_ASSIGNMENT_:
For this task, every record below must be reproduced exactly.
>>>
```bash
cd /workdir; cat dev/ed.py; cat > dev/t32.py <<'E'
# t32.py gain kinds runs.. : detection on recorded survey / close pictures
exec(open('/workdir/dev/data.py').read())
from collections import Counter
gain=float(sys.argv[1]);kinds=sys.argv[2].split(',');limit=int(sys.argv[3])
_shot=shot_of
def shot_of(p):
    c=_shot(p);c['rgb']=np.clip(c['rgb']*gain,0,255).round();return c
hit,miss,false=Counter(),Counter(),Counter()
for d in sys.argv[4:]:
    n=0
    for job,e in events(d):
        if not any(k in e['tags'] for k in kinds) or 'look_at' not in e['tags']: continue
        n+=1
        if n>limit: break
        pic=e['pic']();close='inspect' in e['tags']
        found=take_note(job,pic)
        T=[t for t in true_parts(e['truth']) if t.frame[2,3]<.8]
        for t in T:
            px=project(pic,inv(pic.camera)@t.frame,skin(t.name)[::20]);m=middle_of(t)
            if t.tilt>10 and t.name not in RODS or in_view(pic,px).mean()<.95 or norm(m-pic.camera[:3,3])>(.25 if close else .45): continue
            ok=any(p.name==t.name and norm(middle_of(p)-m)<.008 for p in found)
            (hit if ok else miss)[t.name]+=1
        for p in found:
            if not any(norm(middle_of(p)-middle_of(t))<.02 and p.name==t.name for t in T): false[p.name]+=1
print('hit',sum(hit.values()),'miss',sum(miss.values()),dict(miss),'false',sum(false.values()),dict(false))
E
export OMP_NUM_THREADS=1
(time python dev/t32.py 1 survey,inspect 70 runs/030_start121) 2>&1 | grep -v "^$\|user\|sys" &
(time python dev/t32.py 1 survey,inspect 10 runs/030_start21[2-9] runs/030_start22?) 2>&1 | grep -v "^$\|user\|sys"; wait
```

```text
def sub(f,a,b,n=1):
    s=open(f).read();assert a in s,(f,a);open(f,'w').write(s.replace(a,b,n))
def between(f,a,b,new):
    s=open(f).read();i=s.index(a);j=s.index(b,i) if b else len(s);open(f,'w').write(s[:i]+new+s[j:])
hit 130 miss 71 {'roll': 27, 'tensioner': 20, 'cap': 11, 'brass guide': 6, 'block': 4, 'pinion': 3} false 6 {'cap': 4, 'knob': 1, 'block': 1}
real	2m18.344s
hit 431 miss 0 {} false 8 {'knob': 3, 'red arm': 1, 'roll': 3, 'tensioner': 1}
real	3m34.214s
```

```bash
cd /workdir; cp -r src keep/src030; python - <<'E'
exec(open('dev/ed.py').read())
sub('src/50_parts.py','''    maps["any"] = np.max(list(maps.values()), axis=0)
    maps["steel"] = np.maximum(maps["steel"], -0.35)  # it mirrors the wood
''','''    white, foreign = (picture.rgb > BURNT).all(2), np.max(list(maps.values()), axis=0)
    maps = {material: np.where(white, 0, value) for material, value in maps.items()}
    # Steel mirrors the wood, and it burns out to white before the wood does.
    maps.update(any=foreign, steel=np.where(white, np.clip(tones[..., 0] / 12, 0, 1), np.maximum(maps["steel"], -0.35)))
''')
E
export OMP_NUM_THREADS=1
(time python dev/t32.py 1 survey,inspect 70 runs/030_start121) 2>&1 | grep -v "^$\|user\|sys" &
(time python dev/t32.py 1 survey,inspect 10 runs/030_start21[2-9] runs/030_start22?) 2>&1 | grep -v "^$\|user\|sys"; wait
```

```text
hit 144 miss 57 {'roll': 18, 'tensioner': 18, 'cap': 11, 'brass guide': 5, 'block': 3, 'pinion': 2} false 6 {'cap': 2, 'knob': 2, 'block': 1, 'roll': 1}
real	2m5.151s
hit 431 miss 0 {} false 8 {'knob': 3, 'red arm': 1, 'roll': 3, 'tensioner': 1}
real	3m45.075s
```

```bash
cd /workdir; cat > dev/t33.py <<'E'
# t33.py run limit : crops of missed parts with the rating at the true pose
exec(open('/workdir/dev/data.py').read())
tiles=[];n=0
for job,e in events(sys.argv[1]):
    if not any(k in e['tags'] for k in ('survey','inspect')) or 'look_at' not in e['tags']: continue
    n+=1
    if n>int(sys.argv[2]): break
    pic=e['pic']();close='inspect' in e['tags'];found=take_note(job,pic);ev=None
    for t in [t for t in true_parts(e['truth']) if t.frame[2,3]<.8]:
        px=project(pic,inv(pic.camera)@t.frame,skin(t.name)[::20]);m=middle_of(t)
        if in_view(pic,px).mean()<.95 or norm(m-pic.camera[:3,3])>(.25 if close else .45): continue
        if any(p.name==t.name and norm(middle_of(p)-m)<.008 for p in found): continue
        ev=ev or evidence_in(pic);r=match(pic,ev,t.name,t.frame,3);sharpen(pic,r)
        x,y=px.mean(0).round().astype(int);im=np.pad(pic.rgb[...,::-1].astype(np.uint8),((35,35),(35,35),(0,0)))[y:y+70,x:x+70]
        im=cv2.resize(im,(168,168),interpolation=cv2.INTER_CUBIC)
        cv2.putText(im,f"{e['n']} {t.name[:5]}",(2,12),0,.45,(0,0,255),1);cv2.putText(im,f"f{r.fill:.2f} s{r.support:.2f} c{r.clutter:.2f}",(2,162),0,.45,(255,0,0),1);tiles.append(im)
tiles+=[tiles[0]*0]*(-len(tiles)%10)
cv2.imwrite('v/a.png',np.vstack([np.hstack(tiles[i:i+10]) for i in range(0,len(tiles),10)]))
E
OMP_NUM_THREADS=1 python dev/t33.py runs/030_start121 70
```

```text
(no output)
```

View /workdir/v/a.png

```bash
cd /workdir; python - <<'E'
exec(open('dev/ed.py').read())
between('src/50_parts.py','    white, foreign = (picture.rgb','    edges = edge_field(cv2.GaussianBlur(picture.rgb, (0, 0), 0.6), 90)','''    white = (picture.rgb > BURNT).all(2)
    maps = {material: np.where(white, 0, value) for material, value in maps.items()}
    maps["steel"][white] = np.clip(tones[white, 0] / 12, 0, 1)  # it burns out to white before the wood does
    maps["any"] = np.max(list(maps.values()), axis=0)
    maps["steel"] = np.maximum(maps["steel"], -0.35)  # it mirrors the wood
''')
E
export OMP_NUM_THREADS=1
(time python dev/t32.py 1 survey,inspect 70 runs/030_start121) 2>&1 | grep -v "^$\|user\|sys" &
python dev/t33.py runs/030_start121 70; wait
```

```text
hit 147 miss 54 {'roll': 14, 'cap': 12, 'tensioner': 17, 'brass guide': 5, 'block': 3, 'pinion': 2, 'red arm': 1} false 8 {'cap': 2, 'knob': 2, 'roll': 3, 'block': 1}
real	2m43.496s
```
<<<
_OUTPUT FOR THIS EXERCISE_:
```bash
cd /workdir; cat dev/ed.py; cat > dev/t32.py <<'E'
# t32.py gain kinds runs.. : detection on recorded survey / close pictures
exec(open('/workdir/dev/data.py').read())
from collections import Counter
gain=float(sys.argv[1]);kinds=sys.argv[2].split(',');limit=int(sys.argv[3])
_shot=shot_of
def shot_of(p):
    c=_shot(p);c['rgb']=np.clip(c['rgb']*gain,0,255).round();return c
hit,miss,false=Counter(),Counter(),Counter()
for d in sys.argv[4:]:
    n=0
    for job,e in events(d):
        if not any(k in e['tags'] for k in kinds) or 'look_at' not in e['tags']: continue
        n+=1
        if n>limit: break
        pic=e['pic']();close='inspect' in e['tags']
        found=take_note(job,pic)
        T=[t for t in true_parts(e['truth']) if t.frame[2,3]<.8]
        for t in T:
            px=project(pic,inv(pic.camera)@t.frame,skin(t.name)[::20]);m=middle_of(t)
            if t.tilt>10 and t.name not in RODS or in_view(pic,px).mean()<.95 or norm(m-pic.camera[:3,3])>(.25 if close else .45): continue
            ok=any(p.name==t.name and norm(middle_of(p)-m)<.008 for p in found)
            (hit if ok else miss)[t.name]+=1
        for p in found:
            if not any(norm(middle_of(p)-middle_of(t))<.02 and p.name==t.name for t in T): false[p.name]+=1
print('hit',sum(hit.values()),'miss',sum(miss.values()),dict(miss),'false',sum(false.values()),dict(false))
E
export OMP_NUM_THREADS=1
(time python dev/t32.py 1 survey,inspect 70 runs/030_start121) 2>&1 | grep -v "^$\|user\|sys" &
(time python dev/t32.py 1 survey,inspect 10 runs/030_start21[2-9] runs/030_start22?) 2>&1 | grep -v "^$\|user\|sys"; wait
```

```text
def sub(f,a,b,n=1):
    s=open(f).read();assert a in s,(f,a);open(f,'w').write(s.replace(a,b,n))
def between(f,a,b,new):
    s=open(f).read();i=s.index(a);j=s.index(b,i) if b else len(s);open(f,'w').write(s[:i]+new+s[j:])
hit 130 miss 71 {'roll': 27, 'tensioner': 20, 'cap': 11, 'brass guide': 6, 'block': 4, 'pinion': 3} false 6 {'cap': 4, 'knob': 1, 'block': 1}
real	2m18.344s
hit 431 miss 0 {} false 8 {'knob': 3, 'red arm': 1, 'roll': 3, 'tensioner': 1}
real	3m34.214s
```

```bash
cd /workdir; cp -r src keep/src030; python - <<'E'
exec(open('dev/ed.py').read())
sub('src/50_parts.py','''    maps["any"] = np.max(list(maps.values()), axis=0)
    maps["steel"] = np.maximum(maps["steel"], -0.35)  # it mirrors the wood
''','''    white, foreign = (picture.rgb > BURNT).all(2), np.max(list(maps.values()), axis=0)
    maps = {material: np.where(white, 0, value) for material, value in maps.items()}
    # Steel mirrors the wood, and it burns out to white before the wood does.
    maps.update(any=foreign, steel=np.where(white, np.clip(tones[..., 0] / 12, 0, 1), np.maximum(maps["steel"], -0.35)))
''')
E
export OMP_NUM_THREADS=1
(time python dev/t32.py 1 survey,inspect 70 runs/030_start121) 2>&1 | grep -v "^$\|user\|sys" &
(time python dev/t32.py 1 survey,inspect 10 runs/030_start21[2-9] runs/030_start22?) 2>&1 | grep -v "^$\|user\|sys"; wait
```

```text
hit 144 miss 57 {'roll': 18, 'tensioner': 18, 'cap': 11, 'brass guide': 5, 'block': 3, 'pinion': 2} false 6 {'cap': 2, 'knob': 2, 'block': 1, 'roll': 1}
real	2m5.151s
hit 431 miss 0 {} false 8 {'knob': 3, 'red arm': 1, 'roll': 3, 'tensioner': 1}
real	3m45.075s
```

```bash
cd /workdir; cat > dev/t33.py <<'E'
# t33.py run limit : crops of missed parts with the rating at the true pose
exec(open('/workdir/dev/data.py').read())
tiles=[];n=0
for job,e in events(sys.argv[1]):
    if not any(k in e['tags'] for k in ('survey','inspect')) or 'look_at' not in e['tags']: continue
    n+=1
    if n>int(sys.argv[2]): break
    pic=e['pic']();close='inspect' in e['tags'];found=take_note(job,pic);ev=None
    for t in [t for t in true_parts(e['truth']) if t.frame[2,3]<.8]:
        px=project(pic,inv(pic.camera)@t.frame,skin(t.name)[::20]);m=middle_of(t)
        if in_view(pic,px).mean()<.95 or norm(m-pic.camera[:3,3])>(.25 if close else .45): continue
        if any(p.name==t.name and norm(middle_of(p)-m)<.008 for p in found): continue
        ev=ev or evidence_in(pic);r=match(pic,ev,t.name,t.frame,3);sharpen(pic,r)
        x,y=px.mean(0).round().astype(int);im=np.pad(pic.rgb[...,::-1].astype(np.uint8),((35,35),(35,35),(0,0)))[y:y+70,x:x+70]
        im=cv2.resize(im,(168,168),interpolation=cv2.INTER_CUBIC)
        cv2.putText(im,f"{e['n']} {t.name[:5]}",(2,12),0,.45,(0,0,255),1);cv2.putText(im,f"f{r.fill:.2f} s{r.support:.2f} c{r.clutter:.2f}",(2,162),0,.45,(255,0,0),1);tiles.append(im)
tiles+=[tiles[0]*0]*(-len(tiles)%10)
cv2.imwrite('v/a.png',np.vstack([np.hstack(tiles[i:i+10]) for i in range(0,len(tiles),10)]))
E
OMP_NUM_THREADS=1 python dev/t33.py runs/030_start121 70
```

```text
(no output)
```

View /workdir/v/a.png

```bash
cd /workdir; python - <<'E'
exec(open('dev/ed.py').read())
between('src/50_parts.py','    white, foreign = (picture.rgb','    edges = edge_field(cv2.GaussianBlur(picture.rgb, (0, 0), 0.6), 90)','''    white = (picture.rgb > BURNT).all(2)
    maps = {material: np.where(white, 0, value) for material, value in maps.items()}
    maps["steel"][white] = np.clip(tones[white, 0] / 12, 0, 1)  # it burns out to white before the wood does
    maps["any"] = np.max(list(maps.values()), axis=0)
    maps["steel"] = np.maximum(maps["steel"], -0.35)  # it mirrors the wood
''')
E
export OMP_NUM_THREADS=1
(time python dev/t32.py 1 survey,inspect 70 runs/030_start121) 2>&1 | grep -v "^$\|user\|sys" &
python dev/t33.py runs/030_start121 70; wait
```

```text
hit 147 miss 54 {'roll': 14, 'cap': 12, 'tensioner': 17, 'brass guide': 5, 'block': 3, 'pinion': 2, 'red arm': 1} false 8 {'cap': 2, 'knob': 2, 'roll': 3, 'block': 1}
real	2m43.496s
```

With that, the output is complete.